Carvajal: Decolonization

WIKEPEDIA describes land reform as an “alteration in the societal arrangements whereby a government administers the ownership of land.” Often controversial, its implementation is invariably fraught with near-insurmountable difficulties since it consists essentially in the transfer of ownership of land from the powerful few (nobles, colonizers and their modern counterparts) to the poor and powerless majority of a feudal nation.

The fact remains, however, that nations which succeeded in economically empowering their peoples did so with a definitive break from feudal “societal arrangements” through honest-to-goodness land reforms. In Europe, to mention a few, Denmark had its first land reform legislation in 1919, Finland and Sweden even earlier in 1757 and France in the 1790’s, towards the end of the French revolution.

In Asia, Japan did it first in 1897, then again in 1947. “Tiger economies” like South Korea did it in 1945-50 and Taiwan in 1950. China, now the second biggest economy, tried one in 1940 but the straw that broke the camel’s back came with Mao in 1946.

The Philippines, a non-tiger, was last to start with a feeble land reform program in the 1960’s followed by the now-failed Comprehensive Agrarian Reform Program (Carp) in the 1980s.

In Latin America and Africa, land reform is a major component in their efforts to decolonize themselves.

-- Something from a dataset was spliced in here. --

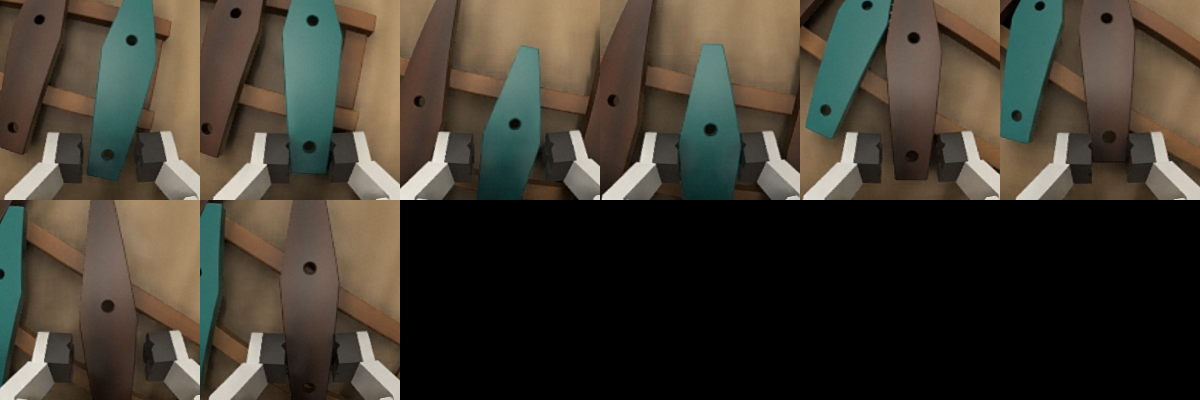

Former colonies there that are socially restructuring and rejecting colonial values through land reform are enjoying vibrant economic surges and catching the world’s attention.

The Cory administration’s Carp fell flat after 20 years, killed by government corruption that was abetted by opponents of land reform. President Noynoy Aquino’s administration could revive it with a definitive resolution of the Hacienda Luisita controversy. Far from being intra-corporate, it is a national issue that could decide whether or not we Filipinos will finally disabuse ourselves of our lingering colonial mentality that makes a few decide what is good for the many who, in turn, think of their survival as a gift from their bosses in the farm, in the workplace and even in church.

We need to free ourselves from feudal structures and values, a “societal arrangement” that dates back to the colonial era. Controversial or not, difficult or not, we just have to try land reform again until we succeed. Either that or remain a colony, this time of privileged few fellow Filipinos. Hacienda Luisita could restart it by shunning compromise agreements and complying with our land reform laws strictly.

Decolonization is to break the shackles of our colonial past.

Land reform can do it for us if earnestly pursued as our more progressive neighbors have gone ahead and shown us.